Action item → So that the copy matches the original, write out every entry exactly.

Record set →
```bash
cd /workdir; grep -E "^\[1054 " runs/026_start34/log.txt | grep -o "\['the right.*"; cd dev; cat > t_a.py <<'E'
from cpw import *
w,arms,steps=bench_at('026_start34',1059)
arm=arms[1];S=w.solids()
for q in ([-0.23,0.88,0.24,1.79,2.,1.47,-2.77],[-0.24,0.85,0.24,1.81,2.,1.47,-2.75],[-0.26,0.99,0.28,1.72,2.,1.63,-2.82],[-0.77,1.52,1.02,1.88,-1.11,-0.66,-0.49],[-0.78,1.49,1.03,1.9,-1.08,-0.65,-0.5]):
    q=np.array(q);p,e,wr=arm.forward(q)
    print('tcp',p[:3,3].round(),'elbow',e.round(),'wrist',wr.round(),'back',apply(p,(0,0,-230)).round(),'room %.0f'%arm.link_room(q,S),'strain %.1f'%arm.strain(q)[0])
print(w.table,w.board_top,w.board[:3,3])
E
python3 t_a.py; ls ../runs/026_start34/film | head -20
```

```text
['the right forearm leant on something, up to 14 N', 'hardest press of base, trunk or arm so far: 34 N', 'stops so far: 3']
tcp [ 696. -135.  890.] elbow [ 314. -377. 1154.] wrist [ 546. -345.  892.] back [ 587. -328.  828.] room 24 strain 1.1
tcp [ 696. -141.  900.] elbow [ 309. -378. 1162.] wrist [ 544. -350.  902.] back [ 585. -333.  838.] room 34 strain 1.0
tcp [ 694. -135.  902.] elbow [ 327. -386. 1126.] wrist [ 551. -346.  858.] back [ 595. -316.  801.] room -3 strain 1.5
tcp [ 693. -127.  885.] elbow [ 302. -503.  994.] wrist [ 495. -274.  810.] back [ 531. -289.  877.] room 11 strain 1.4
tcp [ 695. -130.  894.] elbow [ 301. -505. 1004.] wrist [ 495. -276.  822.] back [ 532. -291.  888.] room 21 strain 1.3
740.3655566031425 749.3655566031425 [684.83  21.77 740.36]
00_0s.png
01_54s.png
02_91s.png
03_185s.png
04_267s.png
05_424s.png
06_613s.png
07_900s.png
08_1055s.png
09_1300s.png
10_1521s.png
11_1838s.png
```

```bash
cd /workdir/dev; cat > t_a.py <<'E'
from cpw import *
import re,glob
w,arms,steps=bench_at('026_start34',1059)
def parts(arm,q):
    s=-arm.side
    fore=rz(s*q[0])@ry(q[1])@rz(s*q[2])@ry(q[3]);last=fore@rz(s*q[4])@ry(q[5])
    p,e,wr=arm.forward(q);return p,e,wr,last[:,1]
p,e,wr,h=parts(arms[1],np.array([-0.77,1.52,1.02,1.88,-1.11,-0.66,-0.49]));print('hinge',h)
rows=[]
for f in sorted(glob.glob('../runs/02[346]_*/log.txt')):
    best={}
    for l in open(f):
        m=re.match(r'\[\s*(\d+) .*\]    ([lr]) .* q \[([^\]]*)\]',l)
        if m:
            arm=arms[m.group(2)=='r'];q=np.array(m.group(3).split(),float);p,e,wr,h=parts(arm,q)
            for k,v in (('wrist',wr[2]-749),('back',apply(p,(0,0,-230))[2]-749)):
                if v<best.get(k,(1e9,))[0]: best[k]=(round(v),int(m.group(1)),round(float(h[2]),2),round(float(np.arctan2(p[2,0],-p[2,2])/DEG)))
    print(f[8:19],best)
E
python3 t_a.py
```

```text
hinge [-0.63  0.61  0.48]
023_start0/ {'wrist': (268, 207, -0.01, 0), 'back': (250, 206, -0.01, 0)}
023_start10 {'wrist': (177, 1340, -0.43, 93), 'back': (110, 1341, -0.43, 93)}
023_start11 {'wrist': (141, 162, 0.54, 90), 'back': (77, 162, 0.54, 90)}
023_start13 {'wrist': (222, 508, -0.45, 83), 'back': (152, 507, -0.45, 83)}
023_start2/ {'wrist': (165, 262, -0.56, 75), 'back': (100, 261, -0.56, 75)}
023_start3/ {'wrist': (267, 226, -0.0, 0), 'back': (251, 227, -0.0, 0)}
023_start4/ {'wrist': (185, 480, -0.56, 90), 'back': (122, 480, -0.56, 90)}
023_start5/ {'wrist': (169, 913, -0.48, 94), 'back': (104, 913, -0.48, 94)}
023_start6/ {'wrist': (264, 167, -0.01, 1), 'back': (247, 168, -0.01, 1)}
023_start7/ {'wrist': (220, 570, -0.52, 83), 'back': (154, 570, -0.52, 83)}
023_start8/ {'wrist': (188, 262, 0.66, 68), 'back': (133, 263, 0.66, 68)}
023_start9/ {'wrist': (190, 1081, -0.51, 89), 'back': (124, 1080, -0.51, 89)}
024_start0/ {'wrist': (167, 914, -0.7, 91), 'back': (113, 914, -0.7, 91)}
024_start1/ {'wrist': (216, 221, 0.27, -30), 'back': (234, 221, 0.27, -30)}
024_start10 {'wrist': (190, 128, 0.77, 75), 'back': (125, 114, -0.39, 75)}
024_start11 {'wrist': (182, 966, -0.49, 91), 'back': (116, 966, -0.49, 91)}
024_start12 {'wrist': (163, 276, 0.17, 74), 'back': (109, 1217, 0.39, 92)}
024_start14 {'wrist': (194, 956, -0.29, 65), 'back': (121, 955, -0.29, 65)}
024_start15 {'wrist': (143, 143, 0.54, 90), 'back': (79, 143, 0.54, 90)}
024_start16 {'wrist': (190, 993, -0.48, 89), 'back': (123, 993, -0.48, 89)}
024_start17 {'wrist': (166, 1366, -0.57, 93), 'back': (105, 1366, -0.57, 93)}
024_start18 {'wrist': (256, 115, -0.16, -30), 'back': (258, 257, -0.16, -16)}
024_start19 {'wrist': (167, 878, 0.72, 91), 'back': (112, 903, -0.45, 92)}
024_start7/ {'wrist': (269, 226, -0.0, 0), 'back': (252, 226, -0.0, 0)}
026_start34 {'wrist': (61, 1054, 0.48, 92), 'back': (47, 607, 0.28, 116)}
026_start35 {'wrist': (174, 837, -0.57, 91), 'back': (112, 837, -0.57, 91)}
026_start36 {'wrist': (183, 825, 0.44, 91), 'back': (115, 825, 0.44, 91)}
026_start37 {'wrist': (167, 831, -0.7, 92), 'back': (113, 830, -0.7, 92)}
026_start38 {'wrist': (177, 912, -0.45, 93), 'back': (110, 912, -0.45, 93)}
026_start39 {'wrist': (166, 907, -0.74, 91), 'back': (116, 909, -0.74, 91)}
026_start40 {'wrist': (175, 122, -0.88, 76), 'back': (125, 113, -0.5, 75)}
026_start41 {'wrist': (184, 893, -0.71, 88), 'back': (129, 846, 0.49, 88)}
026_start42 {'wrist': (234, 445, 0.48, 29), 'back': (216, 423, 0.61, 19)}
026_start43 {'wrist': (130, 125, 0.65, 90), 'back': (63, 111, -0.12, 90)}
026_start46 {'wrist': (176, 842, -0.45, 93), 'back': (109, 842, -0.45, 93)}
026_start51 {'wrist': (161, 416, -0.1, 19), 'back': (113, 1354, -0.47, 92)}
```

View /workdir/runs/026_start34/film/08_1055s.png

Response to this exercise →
```bash
cd /workdir; grep -E "^\[1054 " runs/026_start34/log.txt | grep -o "\['the right.*"; cd dev; cat > t_a.py <<'E'
from cpw import *
w,arms,steps=bench_at('026_start34',1059)
arm=arms[1];S=w.solids()
for q in ([-0.23,0.88,0.24,1.79,2.,1.47,-2.77],[-0.24,0.85,0.24,1.81,2.,1.47,-2.75],[-0.26,0.99,0.28,1.72,2.,1.63,-2.82],[-0.77,1.52,1.02,1.88,-1.11,-0.66,-0.49],[-0.78,1.49,1.03,1.9,-1.08,-0.65,-0.5]):
    q=np.array(q);p,e,wr=arm.forward(q)
    print('tcp',p[:3,3].round(),'elbow',e.round(),'wrist',wr.round(),'back',apply(p,(0,0,-230)).round(),'room %.0f'%arm.link_room(q,S),'strain %.1f'%arm.strain(q)[0])
print(w.table,w.board_top,w.board[:3,3])
E
python3 t_a.py; ls ../runs/026_start34/film | head -20
```

```text
['the right forearm leant on something, up to 14 N', 'hardest press of base, trunk or arm so far: 34 N', 'stops so far: 3']
tcp [ 696. -135.  890.] elbow [ 314. -377. 1154.] wrist [ 546. -345.  892.] back [ 587. -328.  828.] room 24 strain 1.1
tcp [ 696. -141.  900.] elbow [ 309. -378. 1162.] wrist [ 544. -350.  902.] back [ 585. -333.  838.] room 34 strain 1.0
tcp [ 694. -135.  902.] elbow [ 327. -386. 1126.] wrist [ 551. -346.  858.] back [ 595. -316.  801.] room -3 strain 1.5
tcp [ 693. -127.  885.] elbow [ 302. -503.  994.] wrist [ 495. -274.  810.] back [ 531. -289.  877.] room 11 strain 1.4
tcp [ 695. -130.  894.] elbow [ 301. -505. 1004.] wrist [ 495. -276.  822.] back [ 532. -291.  888.] room 21 strain 1.3
740.3655566031425 749.3655566031425 [684.83  21.77 740.36]
00_0s.png
01_54s.png
02_91s.png
03_185s.png
04_267s.png
05_424s.png
06_613s.png
07_900s.png
08_1055s.png
09_1300s.png
10_1521s.png
11_1838s.png
```

```bash
cd /workdir/dev; cat > t_a.py <<'E'
from cpw import *
import re,glob
w,arms,steps=bench_at('026_start34',1059)
def parts(arm,q):
    s=-arm.side
    fore=rz(s*q[0])@ry(q[1])@rz(s*q[2])@ry(q[3]);last=fore@rz(s*q[4])@ry(q[5])
    p,e,wr=arm.forward(q);return p,e,wr,last[:,1]
p,e,wr,h=parts(arms[1],np.array([-0.77,1.52,1.02,1.88,-1.11,-0.66,-0.49]));print('hinge',h)
rows=[]
for f in sorted(glob.glob('../runs/02[346]_*/log.txt')):
    best={}
    for l in open(f):
        m=re.match(r'\[\s*(\d+) .*\]    ([lr]) .* q \[([^\]]*)\]',l)
        if m:
            arm=arms[m.group(2)=='r'];q=np.array(m.group(3).split(),float);p,e,wr,h=parts(arm,q)
            for k,v in (('wrist',wr[2]-749),('back',apply(p,(0,0,-230))[2]-749)):
                if v<best.get(k,(1e9,))[0]: best[k]=(round(v),int(m.group(1)),round(float(h[2]),2),round(float(np.arctan2(p[2,0],-p[2,2])/DEG)))
    print(f[8:19],best)
E
python3 t_a.py
```

```text
hinge [-0.63  0.61  0.48]
023_start0/ {'wrist': (268, 207, -0.01, 0), 'back': (250, 206, -0.01, 0)}
023_start10 {'wrist': (177, 1340, -0.43, 93), 'back': (110, 1341, -0.43, 93)}
023_start11 {'wrist': (141, 162, 0.54, 90), 'back': (77, 162, 0.54, 90)}
023_start13 {'wrist': (222, 508, -0.45, 83), 'back': (152, 507, -0.45, 83)}
023_start2/ {'wrist': (165, 262, -0.56, 75), 'back': (100, 261, -0.56, 75)}
023_start3/ {'wrist': (267, 226, -0.0, 0), 'back': (251, 227, -0.0, 0)}
023_start4/ {'wrist': (185, 480, -0.56, 90), 'back': (122, 480, -0.56, 90)}
023_start5/ {'wrist': (169, 913, -0.48, 94), 'back': (104, 913, -0.48, 94)}
023_start6/ {'wrist': (264, 167, -0.01, 1), 'back': (247, 168, -0.01, 1)}
023_start7/ {'wrist': (220, 570, -0.52, 83), 'back': (154, 570, -0.52, 83)}
023_start8/ {'wrist': (188, 262, 0.66, 68), 'back': (133, 263, 0.66, 68)}
023_start9/ {'wrist': (190, 1081, -0.51, 89), 'back': (124, 1080, -0.51, 89)}
024_start0/ {'wrist': (167, 914, -0.7, 91), 'back': (113, 914, -0.7, 91)}
024_start1/ {'wrist': (216, 221, 0.27, -30), 'back': (234, 221, 0.27, -30)}
024_start10 {'wrist': (190, 128, 0.77, 75), 'back': (125, 114, -0.39, 75)}
024_start11 {'wrist': (182, 966, -0.49, 91), 'back': (116, 966, -0.49, 91)}
024_start12 {'wrist': (163, 276, 0.17, 74), 'back': (109, 1217, 0.39, 92)}
024_start14 {'wrist': (194, 956, -0.29, 65), 'back': (121, 955, -0.29, 65)}
024_start15 {'wrist': (143, 143, 0.54, 90), 'back': (79, 143, 0.54, 90)}
024_start16 {'wrist': (190, 993, -0.48, 89), 'back': (123, 993, -0.48, 89)}
024_start17 {'wrist': (166, 1366, -0.57, 93), 'back': (105, 1366, -0.57, 93)}
024_start18 {'wrist': (256, 115, -0.16, -30), 'back': (258, 257, -0.16, -16)}
024_start19 {'wrist': (167, 878, 0.72, 91), 'back': (112, 903, -0.45, 92)}
024_start7/ {'wrist': (269, 226, -0.0, 0), 'back': (252, 226, -0.0, 0)}
026_start34 {'wrist': (61, 1054, 0.48, 92), 'back': (47, 607, 0.28, 116)}
026_start35 {'wrist': (174, 837, -0.57, 91), 'back': (112, 837, -0.57, 91)}
026_start36 {'wrist': (183, 825, 0.44, 91), 'back': (115, 825, 0.44, 91)}
026_start37 {'wrist': (167, 831, -0.7, 92), 'back': (113, 830, -0.7, 92)}
026_start38 {'wrist': (177, 912, -0.45, 93), 'back': (110, 912, -0.45, 93)}
026_start39 {'wrist': (166, 907, -0.74, 91), 'back': (116, 909, -0.74, 91)}
026_start40 {'wrist': (175, 122, -0.88, 76), 'back': (125, 113, -0.5, 75)}
026_start41 {'wrist': (184, 893, -0.71, 88), 'back': (129, 846, 0.49, 88)}
026_start42 {'wrist': (234, 445, 0.48, 29), 'back': (216, 423, 0.61, 19)}
026_start43 {'wrist': (130, 125, 0.65, 90), 'back': (63, 111, -0.12, 90)}
026_start46 {'wrist': (176, 842, -0.45, 93), 'back': (109, 842, -0.45, 93)}
026_start51 {'wrist': (161, 416, -0.1, 19), 'back': (113, 1354, -0.47, 92)}
```

View /workdir/runs/026_start34/film/08_1055s.png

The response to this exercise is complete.